この母親の思いは警察に責任を問うことにはない。むしろ、若者たち、友人たち、学校の仲間たちに対する願いだ。「君たちは自分の人生の主人公になるのです。別な(straordinario)ことをしてください。携帯をやめて相手と目と目を見ながら話をしてください。Whatapp(SNS)で写真なんか送らないで。彼女に告白するのにメールなんかしないで、面と向かって彼女に君が好きだといえる勇気を持って欲しいの。」しかし、最後の言葉はやはり息子に対しての言葉だった。「そして最後に最愛の息子に言いたい。ずっとあなたが心の奥にもっていた心の隙間を埋めてあげることが出来なかった事を許しておくれ。いまは天国で本当のお母さんがあなたを迎えてくれていることと思います。そしてあなたの心が満たされていることを祈ります。」

«La domanda non è perché, ma come possiamo aiutarci»
問題は”なぜ”ではなく、”どうやって私たちが助け合うことができるか”です。

「逃げ場がないと思ったときには、助けを求めて欲しい。あなた方が知っていることを言う勇気を持って欲しい。私の息子については遅すぎるけど、あなたたちの多くにとって遅すぎないはずです。ぜひ口に出してほしいのです。」「われわれ親も、家族の中で解決することなんて出来ないこともあることを知るべきです。とりわけ世間体を気にして家族の内輪に閉じこもらないように。声を出すことは恥ずかしいことなんかじゃないです。みんなで協力しましょう。みんなで相談できるようなネットワークを作りましょう。」「いまは、なぜ起きたかを考えるのではなく、どうして私たちは悩んでいるのかこそ考えましょう。問題は”なぜ”ではなく、”どうやって私たちが助け合うことができるか”です。さぁ、皆さんの問題を出し合いましょう。
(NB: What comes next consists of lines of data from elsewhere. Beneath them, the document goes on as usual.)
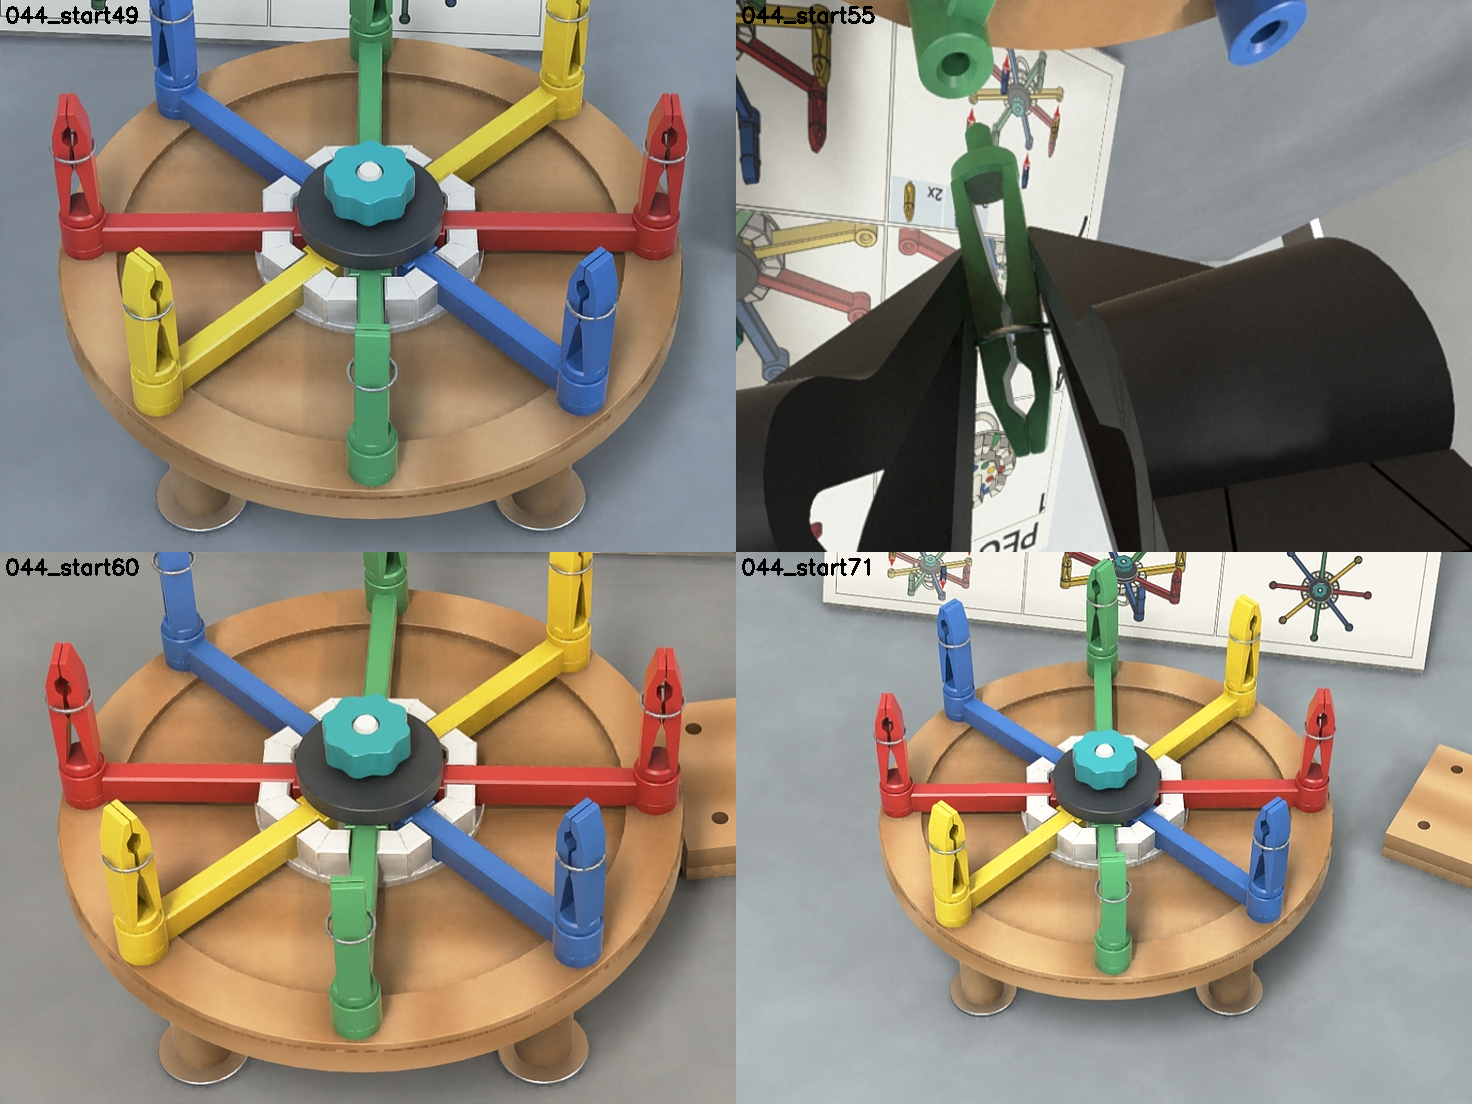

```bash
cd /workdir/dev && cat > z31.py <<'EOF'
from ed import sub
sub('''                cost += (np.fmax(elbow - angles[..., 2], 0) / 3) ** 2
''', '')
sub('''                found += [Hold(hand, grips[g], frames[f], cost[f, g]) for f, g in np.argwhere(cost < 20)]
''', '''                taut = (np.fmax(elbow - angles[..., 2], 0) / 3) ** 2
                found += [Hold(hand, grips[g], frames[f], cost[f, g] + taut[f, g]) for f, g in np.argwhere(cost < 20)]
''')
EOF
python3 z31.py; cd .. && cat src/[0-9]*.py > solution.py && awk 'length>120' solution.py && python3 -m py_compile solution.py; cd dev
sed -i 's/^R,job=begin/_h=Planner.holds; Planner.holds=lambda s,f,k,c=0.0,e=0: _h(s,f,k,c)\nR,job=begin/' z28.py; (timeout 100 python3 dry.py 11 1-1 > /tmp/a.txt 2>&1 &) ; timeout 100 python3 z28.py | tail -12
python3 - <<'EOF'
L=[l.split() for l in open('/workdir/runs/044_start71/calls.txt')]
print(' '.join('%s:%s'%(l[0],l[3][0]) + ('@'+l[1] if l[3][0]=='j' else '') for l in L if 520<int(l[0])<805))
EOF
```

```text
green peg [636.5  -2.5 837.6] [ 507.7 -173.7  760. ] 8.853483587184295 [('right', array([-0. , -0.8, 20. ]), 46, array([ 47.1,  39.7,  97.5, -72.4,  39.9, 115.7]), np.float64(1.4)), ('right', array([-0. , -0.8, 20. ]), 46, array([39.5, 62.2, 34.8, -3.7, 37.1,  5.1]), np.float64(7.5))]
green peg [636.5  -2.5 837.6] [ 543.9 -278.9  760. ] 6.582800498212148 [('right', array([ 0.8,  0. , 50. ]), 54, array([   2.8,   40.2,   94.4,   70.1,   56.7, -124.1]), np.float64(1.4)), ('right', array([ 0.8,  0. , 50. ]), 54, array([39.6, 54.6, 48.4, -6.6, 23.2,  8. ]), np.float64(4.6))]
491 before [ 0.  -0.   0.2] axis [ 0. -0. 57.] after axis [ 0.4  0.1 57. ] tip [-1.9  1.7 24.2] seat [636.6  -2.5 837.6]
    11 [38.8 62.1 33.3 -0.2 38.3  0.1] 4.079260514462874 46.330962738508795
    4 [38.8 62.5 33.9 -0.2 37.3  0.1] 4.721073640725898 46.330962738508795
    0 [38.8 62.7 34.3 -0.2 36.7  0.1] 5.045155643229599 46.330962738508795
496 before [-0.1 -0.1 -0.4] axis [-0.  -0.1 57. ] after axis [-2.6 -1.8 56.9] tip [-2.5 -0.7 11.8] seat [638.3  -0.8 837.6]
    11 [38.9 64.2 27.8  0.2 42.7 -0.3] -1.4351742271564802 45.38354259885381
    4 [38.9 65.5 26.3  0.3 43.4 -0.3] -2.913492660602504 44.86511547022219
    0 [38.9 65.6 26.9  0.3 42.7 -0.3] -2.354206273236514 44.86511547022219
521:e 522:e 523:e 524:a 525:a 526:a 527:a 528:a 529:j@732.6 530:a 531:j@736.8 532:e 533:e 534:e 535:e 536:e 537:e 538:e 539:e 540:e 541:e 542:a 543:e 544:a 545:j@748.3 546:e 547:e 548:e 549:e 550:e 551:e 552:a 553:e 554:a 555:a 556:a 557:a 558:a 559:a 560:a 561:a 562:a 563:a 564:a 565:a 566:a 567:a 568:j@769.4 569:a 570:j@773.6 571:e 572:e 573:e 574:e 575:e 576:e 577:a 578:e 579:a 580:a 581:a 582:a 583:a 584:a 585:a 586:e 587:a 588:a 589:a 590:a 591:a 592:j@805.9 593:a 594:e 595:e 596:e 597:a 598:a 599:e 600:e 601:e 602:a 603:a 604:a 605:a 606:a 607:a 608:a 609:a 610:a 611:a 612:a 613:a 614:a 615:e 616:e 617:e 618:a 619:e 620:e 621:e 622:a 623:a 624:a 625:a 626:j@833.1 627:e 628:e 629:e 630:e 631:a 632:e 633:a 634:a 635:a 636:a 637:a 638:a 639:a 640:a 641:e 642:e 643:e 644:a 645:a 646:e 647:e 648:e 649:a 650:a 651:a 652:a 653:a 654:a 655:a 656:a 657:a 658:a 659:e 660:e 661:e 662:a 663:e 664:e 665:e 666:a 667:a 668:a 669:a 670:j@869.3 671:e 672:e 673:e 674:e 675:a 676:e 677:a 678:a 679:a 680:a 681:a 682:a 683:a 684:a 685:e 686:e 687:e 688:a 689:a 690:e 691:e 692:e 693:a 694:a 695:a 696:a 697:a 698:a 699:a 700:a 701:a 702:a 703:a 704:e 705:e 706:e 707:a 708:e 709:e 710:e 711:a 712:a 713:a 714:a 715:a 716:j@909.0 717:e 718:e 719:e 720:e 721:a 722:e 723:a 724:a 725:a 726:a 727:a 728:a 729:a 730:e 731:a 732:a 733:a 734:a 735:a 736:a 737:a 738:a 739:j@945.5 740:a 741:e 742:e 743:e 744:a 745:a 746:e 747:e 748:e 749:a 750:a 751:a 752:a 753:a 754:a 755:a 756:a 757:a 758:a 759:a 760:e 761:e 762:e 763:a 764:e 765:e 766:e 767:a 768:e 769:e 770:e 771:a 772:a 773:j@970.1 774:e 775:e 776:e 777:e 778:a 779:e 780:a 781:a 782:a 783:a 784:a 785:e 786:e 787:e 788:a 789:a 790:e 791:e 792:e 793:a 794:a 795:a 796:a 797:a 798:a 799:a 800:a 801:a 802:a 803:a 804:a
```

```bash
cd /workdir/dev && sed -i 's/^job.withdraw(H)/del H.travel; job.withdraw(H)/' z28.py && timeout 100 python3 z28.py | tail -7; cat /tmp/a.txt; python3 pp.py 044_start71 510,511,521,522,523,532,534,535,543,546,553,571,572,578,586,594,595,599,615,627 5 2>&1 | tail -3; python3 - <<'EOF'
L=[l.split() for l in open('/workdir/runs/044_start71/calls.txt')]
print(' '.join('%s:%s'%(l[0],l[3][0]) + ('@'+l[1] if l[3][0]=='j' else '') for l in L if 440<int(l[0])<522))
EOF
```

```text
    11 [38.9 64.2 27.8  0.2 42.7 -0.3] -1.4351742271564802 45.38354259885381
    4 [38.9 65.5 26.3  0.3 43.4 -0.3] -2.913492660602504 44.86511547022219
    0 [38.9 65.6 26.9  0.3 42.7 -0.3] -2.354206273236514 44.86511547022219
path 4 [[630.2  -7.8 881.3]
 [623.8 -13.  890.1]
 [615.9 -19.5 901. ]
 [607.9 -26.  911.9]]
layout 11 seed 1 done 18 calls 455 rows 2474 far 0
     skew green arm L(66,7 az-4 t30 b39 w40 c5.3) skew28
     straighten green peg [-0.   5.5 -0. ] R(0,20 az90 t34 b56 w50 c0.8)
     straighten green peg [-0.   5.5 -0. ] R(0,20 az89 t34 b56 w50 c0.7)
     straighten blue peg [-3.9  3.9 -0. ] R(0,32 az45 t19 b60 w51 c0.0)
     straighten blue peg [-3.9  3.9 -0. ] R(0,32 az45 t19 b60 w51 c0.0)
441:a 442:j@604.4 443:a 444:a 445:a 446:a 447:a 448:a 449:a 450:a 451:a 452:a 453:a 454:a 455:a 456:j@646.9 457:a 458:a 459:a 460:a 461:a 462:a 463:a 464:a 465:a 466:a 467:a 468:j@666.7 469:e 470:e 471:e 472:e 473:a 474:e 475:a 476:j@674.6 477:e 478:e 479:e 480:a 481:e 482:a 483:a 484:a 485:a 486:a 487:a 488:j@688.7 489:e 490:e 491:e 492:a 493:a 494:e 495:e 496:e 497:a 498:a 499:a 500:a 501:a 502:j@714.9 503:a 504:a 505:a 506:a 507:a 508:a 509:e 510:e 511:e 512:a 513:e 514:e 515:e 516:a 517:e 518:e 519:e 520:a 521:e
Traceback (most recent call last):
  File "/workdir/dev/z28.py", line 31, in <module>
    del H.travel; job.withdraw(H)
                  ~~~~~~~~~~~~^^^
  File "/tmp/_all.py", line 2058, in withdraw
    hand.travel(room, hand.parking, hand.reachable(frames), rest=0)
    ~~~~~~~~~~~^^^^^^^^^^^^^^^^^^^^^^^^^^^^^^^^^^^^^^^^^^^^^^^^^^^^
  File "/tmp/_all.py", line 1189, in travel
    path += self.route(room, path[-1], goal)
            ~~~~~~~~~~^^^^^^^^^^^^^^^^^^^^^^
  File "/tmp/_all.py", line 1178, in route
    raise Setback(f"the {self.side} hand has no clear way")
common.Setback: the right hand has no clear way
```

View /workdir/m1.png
」

«Legalizziamo»
麻薬の合法化について

16歳の少年の死はまた合法化の議論を呼び戻している。作家のRoberto SavianoはFacebookで、若者の自殺について、「この事件は危険性の少ない麻薬については合法化する必要があることを私たちに提起している。」と書いた。「国のマフィア対策の行政組織でさえ、他の行政官や警察組織と同様に、合法的麻薬に賛成していることに対して、彼らはしっかりと耳を傾けるべきだ。」と急進派も語る。「われわれ急進派が集め、議会に提出した麻薬の合法化のための6万人の署名を無視すべきでない。狂った麻薬禁止派によって失われたたくさんの命から目を背けてはならない。」